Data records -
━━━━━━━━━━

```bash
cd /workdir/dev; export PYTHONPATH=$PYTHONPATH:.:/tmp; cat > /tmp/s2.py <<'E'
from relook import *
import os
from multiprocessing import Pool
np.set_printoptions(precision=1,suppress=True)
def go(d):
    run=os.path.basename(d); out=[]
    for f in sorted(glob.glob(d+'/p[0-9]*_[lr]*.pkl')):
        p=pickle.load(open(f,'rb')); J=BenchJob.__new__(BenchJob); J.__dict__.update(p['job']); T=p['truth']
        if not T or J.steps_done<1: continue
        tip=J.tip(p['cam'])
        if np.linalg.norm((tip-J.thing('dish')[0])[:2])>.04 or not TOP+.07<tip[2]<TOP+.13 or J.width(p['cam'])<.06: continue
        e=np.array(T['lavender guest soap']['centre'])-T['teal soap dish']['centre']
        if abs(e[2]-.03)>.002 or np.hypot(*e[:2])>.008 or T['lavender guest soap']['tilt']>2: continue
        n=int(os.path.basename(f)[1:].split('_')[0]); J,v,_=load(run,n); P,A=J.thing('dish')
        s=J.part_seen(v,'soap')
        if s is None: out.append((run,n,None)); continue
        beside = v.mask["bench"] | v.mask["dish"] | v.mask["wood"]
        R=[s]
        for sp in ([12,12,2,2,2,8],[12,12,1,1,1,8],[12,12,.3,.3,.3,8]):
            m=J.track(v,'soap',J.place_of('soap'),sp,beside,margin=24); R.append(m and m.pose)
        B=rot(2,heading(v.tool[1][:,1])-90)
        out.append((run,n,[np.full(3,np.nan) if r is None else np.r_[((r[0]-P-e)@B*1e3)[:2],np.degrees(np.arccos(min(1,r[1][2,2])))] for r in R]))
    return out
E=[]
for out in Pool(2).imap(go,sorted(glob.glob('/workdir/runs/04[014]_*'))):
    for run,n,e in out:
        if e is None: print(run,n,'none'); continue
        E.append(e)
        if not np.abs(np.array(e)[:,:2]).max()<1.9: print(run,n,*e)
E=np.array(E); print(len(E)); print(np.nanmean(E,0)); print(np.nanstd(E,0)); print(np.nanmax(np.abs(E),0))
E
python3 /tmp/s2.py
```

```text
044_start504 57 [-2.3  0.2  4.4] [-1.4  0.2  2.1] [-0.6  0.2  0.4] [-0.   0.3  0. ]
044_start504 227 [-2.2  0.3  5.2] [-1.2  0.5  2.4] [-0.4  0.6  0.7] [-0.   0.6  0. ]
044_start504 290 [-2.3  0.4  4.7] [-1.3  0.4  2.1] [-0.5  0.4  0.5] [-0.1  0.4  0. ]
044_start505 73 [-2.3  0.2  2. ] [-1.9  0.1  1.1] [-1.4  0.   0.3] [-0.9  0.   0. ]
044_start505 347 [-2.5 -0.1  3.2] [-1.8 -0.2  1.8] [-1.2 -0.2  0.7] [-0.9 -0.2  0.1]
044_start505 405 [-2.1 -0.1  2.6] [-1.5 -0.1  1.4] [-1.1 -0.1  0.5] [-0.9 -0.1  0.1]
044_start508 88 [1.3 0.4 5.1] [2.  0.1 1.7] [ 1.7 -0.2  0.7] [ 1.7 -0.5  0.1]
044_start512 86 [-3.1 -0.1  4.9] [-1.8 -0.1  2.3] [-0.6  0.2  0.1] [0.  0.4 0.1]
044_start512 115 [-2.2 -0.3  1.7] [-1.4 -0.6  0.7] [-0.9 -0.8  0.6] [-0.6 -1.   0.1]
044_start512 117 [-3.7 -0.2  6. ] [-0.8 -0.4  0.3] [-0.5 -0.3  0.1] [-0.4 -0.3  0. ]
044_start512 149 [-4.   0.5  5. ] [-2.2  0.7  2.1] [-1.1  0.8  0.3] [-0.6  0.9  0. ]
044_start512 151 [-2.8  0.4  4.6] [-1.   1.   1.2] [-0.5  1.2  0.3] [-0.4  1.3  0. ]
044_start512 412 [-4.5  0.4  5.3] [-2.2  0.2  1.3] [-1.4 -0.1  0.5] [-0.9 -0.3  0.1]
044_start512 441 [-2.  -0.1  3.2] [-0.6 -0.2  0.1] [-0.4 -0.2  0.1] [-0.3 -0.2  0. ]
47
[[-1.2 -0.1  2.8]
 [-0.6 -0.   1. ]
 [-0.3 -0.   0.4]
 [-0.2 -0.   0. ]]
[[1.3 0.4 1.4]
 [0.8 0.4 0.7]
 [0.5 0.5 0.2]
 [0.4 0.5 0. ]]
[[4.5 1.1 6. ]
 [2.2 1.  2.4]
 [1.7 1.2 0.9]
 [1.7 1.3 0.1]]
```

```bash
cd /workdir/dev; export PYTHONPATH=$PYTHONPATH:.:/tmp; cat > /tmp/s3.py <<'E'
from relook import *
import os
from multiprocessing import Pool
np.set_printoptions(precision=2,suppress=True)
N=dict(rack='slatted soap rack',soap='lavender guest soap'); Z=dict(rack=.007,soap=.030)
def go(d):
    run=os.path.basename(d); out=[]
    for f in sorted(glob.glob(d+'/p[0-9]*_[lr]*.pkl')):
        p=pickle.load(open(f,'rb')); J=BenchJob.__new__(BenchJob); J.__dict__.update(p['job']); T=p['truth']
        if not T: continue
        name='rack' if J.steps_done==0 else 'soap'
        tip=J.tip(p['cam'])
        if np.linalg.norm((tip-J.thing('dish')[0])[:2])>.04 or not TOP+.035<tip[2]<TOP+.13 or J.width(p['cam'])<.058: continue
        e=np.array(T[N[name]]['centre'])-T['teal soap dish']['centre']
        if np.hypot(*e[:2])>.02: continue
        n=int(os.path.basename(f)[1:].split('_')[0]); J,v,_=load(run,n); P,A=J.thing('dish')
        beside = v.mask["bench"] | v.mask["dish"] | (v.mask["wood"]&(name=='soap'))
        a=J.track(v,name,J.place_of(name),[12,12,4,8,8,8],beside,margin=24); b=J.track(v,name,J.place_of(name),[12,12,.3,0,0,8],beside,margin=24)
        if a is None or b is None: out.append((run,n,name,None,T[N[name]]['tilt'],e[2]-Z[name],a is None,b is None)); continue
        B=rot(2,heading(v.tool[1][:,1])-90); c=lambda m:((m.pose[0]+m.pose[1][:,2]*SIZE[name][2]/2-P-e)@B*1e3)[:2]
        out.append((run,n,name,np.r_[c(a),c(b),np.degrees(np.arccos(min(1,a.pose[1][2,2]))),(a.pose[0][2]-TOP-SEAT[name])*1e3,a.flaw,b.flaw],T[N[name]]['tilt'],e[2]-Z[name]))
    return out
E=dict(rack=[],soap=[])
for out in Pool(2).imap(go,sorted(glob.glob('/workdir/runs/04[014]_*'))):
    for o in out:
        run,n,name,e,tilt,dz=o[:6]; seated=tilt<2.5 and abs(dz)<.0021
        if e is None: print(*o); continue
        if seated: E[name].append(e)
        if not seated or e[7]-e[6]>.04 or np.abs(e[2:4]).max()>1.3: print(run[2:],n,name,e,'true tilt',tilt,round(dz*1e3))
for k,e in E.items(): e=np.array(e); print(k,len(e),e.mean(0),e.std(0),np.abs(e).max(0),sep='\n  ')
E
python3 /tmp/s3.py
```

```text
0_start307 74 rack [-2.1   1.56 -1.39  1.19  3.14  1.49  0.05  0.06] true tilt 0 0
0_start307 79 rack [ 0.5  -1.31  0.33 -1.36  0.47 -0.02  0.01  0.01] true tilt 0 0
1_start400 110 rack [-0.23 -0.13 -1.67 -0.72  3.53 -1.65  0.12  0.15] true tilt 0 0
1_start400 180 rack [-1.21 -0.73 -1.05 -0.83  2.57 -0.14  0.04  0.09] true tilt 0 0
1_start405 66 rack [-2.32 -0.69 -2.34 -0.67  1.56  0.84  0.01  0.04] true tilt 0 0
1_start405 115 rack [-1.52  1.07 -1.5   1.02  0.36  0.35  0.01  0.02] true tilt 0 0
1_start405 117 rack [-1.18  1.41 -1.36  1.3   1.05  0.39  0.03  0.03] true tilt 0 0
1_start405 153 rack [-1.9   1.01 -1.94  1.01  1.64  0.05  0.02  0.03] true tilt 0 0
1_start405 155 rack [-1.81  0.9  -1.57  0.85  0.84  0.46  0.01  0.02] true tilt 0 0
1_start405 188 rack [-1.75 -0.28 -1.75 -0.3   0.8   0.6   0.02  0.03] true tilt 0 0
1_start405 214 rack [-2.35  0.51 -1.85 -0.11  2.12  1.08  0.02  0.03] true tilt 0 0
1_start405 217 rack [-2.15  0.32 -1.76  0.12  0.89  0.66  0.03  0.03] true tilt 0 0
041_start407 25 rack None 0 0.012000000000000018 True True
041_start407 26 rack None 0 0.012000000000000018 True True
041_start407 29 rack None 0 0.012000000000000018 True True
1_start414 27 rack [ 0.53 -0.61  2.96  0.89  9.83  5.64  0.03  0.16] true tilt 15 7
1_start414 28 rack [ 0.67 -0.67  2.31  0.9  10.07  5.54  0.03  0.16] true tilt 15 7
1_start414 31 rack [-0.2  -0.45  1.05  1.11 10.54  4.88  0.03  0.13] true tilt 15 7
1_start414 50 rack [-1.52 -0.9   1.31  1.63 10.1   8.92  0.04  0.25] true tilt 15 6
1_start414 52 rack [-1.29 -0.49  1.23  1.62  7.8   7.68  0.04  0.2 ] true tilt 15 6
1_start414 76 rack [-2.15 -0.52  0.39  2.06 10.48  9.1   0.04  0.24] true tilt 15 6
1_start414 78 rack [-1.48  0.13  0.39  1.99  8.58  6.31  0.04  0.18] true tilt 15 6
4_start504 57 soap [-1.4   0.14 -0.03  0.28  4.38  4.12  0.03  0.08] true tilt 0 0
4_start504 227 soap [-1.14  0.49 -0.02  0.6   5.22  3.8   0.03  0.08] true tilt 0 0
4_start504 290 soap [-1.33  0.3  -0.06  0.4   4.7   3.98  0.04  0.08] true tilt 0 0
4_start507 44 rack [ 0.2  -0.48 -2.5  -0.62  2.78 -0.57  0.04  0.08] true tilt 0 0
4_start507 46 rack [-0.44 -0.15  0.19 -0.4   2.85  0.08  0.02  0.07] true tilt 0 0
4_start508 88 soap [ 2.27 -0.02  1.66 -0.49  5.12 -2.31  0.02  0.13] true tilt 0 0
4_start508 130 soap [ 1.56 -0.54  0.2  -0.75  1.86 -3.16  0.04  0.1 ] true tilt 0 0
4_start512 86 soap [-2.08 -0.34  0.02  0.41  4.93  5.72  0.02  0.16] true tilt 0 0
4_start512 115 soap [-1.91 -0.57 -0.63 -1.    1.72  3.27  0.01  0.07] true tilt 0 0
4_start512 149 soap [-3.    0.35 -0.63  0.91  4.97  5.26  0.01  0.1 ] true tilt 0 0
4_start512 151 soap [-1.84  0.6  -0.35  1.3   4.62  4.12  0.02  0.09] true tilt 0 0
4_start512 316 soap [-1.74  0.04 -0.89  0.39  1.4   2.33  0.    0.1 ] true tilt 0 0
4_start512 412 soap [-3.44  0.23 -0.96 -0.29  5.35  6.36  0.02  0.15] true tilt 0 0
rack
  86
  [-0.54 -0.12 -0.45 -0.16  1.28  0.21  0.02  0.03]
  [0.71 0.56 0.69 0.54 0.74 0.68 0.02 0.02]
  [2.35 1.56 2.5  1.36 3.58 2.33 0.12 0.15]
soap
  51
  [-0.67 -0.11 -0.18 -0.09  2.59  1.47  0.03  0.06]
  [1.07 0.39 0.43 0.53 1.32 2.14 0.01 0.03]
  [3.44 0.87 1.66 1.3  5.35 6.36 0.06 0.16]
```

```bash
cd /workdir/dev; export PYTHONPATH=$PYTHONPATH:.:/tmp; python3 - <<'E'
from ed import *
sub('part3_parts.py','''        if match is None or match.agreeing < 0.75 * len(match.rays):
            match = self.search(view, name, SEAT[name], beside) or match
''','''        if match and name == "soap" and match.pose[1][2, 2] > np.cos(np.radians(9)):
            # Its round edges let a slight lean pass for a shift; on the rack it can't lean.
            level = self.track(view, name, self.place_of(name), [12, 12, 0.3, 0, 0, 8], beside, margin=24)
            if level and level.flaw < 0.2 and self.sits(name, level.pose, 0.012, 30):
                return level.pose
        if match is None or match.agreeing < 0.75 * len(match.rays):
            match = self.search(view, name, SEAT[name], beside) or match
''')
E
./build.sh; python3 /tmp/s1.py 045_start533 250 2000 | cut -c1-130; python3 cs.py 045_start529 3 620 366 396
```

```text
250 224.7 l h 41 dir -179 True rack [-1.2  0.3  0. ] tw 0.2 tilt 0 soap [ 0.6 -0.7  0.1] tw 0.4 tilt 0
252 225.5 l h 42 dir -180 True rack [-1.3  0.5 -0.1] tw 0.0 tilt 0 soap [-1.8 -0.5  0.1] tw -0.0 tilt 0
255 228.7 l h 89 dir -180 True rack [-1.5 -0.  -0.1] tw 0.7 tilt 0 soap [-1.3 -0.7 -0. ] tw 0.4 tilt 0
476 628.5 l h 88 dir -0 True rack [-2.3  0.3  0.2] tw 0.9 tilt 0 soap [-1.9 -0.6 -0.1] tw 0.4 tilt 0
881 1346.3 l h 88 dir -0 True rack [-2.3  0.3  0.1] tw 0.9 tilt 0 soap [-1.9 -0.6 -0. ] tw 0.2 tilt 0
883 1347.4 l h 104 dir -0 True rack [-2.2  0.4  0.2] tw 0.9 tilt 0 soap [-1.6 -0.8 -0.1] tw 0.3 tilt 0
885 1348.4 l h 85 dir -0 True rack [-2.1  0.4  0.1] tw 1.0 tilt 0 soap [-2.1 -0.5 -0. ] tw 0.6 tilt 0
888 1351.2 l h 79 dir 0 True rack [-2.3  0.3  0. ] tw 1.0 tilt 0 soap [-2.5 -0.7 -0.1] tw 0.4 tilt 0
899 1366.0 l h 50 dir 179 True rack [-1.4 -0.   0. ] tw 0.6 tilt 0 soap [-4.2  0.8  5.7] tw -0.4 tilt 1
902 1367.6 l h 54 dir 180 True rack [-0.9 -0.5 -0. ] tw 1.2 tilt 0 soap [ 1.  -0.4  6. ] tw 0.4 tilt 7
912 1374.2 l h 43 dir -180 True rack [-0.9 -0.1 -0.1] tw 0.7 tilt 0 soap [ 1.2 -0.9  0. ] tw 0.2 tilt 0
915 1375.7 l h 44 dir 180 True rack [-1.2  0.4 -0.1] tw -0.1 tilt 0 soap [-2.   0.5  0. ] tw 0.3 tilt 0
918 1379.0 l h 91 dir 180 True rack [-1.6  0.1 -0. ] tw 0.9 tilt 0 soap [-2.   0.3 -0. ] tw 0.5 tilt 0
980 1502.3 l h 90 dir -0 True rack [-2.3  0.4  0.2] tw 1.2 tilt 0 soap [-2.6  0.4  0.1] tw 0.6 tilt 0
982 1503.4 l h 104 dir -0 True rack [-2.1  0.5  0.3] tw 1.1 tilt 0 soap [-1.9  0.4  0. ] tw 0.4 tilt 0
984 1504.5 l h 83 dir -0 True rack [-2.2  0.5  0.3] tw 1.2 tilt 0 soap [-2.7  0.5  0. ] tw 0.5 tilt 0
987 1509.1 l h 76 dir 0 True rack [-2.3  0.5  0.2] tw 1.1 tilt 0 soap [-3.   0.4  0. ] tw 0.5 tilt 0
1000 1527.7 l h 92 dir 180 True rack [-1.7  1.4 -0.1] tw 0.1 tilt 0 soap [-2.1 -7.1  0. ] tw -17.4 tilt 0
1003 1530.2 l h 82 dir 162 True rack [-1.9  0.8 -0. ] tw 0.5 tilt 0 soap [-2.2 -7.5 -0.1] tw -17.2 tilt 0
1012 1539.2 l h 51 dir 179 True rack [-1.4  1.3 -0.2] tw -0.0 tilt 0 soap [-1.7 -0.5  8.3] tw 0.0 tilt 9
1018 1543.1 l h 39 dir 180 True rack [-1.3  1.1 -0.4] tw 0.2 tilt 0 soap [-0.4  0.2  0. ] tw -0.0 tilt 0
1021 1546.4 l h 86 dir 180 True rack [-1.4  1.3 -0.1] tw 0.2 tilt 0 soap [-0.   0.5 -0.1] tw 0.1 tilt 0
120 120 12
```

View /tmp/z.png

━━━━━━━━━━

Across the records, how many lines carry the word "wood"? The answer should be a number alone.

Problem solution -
2